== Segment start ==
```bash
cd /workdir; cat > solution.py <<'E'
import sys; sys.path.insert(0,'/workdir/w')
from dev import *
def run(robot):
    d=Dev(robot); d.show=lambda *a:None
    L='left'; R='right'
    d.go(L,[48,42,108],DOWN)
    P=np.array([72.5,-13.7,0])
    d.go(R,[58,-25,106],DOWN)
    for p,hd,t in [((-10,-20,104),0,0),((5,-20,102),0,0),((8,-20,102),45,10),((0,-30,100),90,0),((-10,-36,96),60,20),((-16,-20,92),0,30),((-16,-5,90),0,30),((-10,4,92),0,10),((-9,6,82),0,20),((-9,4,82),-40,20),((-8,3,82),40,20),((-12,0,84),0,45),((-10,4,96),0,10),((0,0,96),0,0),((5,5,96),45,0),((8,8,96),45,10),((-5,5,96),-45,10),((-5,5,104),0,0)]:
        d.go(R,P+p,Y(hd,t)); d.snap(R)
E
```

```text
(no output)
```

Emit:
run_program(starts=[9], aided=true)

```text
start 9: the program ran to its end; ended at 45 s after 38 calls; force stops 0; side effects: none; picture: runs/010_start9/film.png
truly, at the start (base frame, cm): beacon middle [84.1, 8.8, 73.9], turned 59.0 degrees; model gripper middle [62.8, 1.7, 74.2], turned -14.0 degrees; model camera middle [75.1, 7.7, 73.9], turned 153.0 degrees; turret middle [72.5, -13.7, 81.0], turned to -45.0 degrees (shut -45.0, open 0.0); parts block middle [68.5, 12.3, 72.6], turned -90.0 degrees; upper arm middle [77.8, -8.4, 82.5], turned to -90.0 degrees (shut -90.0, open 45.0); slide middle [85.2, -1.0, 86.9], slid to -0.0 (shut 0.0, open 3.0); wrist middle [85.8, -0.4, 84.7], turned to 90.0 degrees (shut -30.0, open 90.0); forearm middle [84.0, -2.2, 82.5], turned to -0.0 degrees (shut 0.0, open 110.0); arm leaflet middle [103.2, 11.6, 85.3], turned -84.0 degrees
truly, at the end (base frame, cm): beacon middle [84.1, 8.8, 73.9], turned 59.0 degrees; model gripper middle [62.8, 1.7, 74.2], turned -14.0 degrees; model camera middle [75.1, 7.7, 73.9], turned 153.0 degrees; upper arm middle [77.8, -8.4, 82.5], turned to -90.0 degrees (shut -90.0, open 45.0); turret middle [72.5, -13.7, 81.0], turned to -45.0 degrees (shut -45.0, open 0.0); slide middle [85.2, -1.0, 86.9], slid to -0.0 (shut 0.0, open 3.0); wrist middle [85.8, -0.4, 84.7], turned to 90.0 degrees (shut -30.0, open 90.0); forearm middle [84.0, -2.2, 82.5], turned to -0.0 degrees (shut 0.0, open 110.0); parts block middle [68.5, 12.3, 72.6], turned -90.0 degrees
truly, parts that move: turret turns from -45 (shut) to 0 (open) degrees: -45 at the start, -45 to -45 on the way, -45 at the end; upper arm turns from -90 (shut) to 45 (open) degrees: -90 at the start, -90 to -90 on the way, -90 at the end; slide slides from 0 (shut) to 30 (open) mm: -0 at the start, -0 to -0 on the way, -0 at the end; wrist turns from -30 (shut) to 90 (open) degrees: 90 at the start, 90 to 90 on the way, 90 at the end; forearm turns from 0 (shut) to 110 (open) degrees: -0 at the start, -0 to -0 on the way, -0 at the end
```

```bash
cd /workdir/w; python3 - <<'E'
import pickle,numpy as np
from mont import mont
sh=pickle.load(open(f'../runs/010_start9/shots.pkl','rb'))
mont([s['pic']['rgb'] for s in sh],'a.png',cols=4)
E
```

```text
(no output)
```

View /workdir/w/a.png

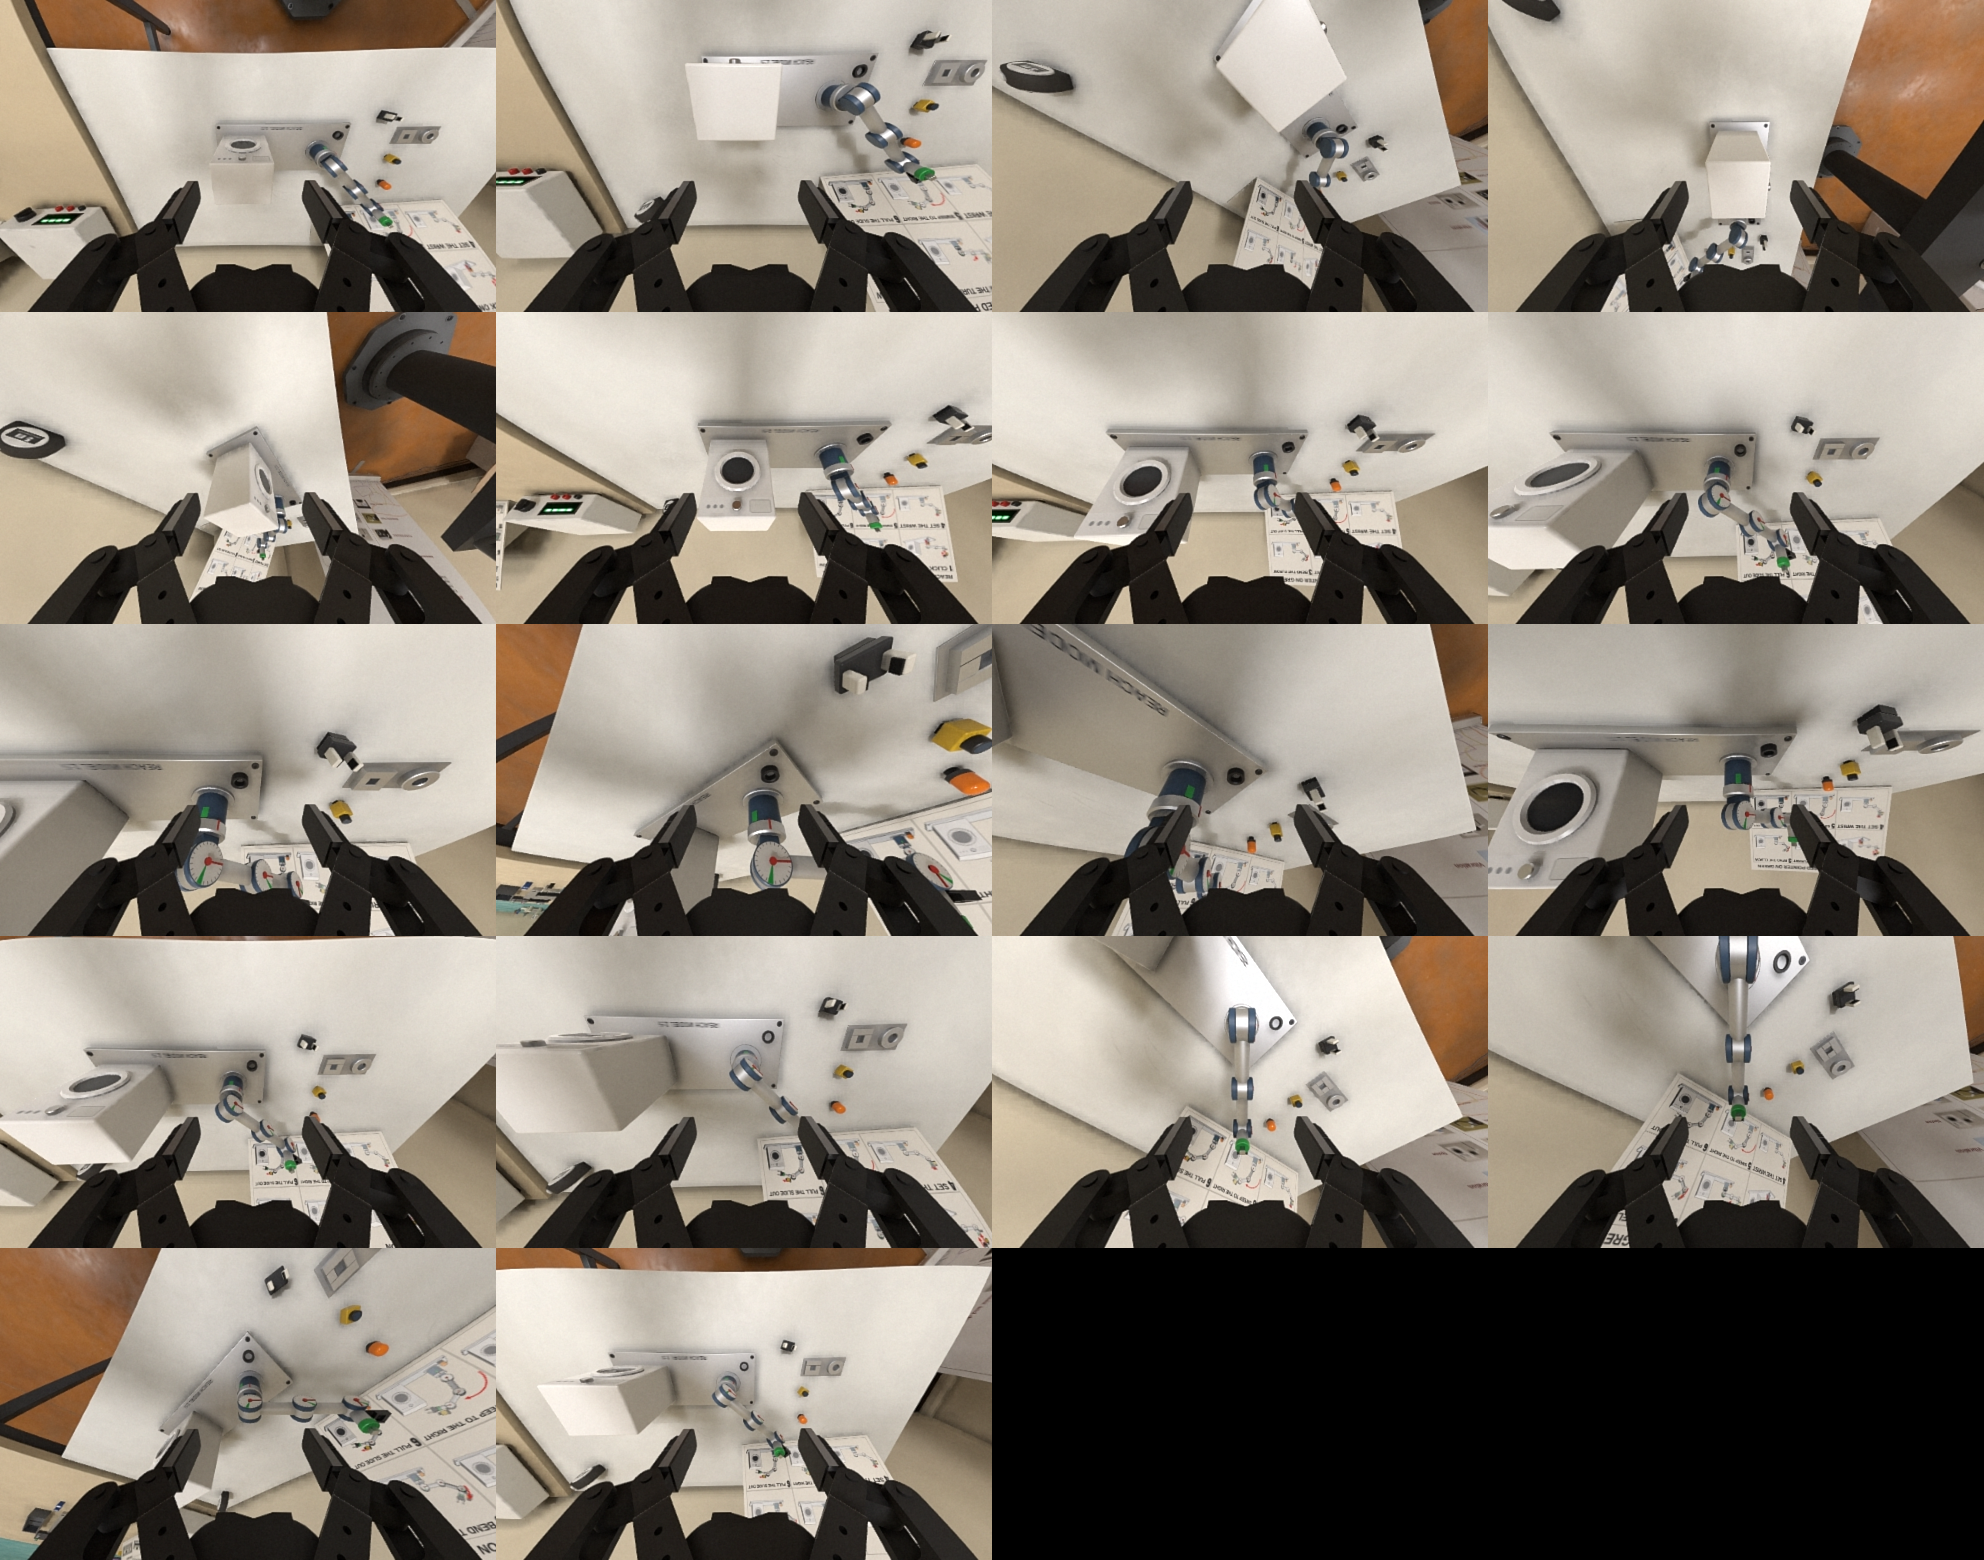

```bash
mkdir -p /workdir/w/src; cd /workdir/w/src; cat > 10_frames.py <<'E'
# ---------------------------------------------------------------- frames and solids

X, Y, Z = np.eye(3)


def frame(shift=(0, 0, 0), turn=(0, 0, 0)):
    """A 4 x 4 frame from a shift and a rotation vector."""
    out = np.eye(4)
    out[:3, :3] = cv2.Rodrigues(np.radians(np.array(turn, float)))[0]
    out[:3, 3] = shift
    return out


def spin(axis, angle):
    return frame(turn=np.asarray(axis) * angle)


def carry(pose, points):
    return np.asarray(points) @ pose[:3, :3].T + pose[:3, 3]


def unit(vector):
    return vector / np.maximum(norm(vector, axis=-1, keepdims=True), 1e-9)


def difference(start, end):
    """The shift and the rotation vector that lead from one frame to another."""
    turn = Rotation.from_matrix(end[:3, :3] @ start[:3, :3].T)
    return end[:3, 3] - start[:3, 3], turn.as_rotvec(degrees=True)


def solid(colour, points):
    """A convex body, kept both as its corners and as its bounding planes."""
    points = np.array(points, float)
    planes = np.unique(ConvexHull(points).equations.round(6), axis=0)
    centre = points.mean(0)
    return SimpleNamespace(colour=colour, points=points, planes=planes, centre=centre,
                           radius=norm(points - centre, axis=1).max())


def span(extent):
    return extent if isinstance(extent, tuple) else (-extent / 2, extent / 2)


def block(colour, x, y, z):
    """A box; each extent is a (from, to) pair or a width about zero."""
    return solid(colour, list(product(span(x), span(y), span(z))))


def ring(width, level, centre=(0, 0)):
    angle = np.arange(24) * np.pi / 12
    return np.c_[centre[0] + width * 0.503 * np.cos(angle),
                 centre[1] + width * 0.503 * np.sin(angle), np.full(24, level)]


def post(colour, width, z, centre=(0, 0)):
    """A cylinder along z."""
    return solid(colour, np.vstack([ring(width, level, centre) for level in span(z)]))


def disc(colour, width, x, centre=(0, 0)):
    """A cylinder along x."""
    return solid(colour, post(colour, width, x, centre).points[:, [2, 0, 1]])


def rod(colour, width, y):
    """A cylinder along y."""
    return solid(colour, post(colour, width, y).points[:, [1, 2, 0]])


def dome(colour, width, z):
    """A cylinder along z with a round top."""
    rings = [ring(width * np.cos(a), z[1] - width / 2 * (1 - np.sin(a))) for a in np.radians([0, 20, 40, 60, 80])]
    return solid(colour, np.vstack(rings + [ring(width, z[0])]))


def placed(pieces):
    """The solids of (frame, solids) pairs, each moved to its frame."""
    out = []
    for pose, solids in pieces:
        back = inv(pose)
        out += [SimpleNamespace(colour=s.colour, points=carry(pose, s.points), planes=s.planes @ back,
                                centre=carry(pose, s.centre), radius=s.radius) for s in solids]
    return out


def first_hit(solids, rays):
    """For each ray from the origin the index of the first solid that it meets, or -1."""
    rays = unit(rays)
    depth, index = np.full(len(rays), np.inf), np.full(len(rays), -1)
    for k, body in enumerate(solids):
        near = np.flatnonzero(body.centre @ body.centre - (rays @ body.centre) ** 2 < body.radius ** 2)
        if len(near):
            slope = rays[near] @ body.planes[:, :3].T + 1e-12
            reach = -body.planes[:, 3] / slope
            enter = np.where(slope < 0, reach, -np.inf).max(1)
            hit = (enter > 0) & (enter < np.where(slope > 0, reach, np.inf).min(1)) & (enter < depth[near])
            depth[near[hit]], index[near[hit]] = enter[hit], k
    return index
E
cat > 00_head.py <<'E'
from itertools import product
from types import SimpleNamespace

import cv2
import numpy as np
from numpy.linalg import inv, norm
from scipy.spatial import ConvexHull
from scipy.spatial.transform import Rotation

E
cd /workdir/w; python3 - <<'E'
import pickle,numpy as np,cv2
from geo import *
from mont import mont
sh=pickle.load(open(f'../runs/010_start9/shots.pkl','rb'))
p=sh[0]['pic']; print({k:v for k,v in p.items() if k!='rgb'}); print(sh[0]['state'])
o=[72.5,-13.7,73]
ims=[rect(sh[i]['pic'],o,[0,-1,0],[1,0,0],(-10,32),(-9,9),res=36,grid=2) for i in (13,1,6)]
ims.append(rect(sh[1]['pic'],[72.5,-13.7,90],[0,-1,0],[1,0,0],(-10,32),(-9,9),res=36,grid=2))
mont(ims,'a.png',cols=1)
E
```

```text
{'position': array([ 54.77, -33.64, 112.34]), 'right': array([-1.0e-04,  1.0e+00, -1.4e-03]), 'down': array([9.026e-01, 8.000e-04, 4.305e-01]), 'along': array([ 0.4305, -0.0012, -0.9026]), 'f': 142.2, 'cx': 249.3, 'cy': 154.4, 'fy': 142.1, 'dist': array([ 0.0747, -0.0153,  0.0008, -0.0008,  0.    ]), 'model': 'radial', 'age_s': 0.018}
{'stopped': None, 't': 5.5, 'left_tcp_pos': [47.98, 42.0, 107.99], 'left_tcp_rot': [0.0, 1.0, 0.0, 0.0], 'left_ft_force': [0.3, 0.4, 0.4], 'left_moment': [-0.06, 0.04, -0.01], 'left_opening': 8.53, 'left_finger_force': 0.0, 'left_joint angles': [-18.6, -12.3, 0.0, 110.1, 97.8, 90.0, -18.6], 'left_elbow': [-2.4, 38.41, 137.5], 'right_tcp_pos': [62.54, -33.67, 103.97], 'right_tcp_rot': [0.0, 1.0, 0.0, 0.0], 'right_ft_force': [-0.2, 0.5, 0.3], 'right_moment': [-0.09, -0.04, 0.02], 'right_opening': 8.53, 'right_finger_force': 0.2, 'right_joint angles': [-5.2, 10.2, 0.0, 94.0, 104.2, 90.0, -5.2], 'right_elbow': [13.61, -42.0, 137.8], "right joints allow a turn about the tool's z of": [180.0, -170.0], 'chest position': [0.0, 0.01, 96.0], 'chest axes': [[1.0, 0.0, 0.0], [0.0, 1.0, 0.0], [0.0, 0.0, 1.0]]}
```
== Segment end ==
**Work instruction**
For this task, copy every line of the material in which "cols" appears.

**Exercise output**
mont([s['pic']['rgb'] for s in sh],'a.png',cols=4)
mont(ims,'a.png',cols=1)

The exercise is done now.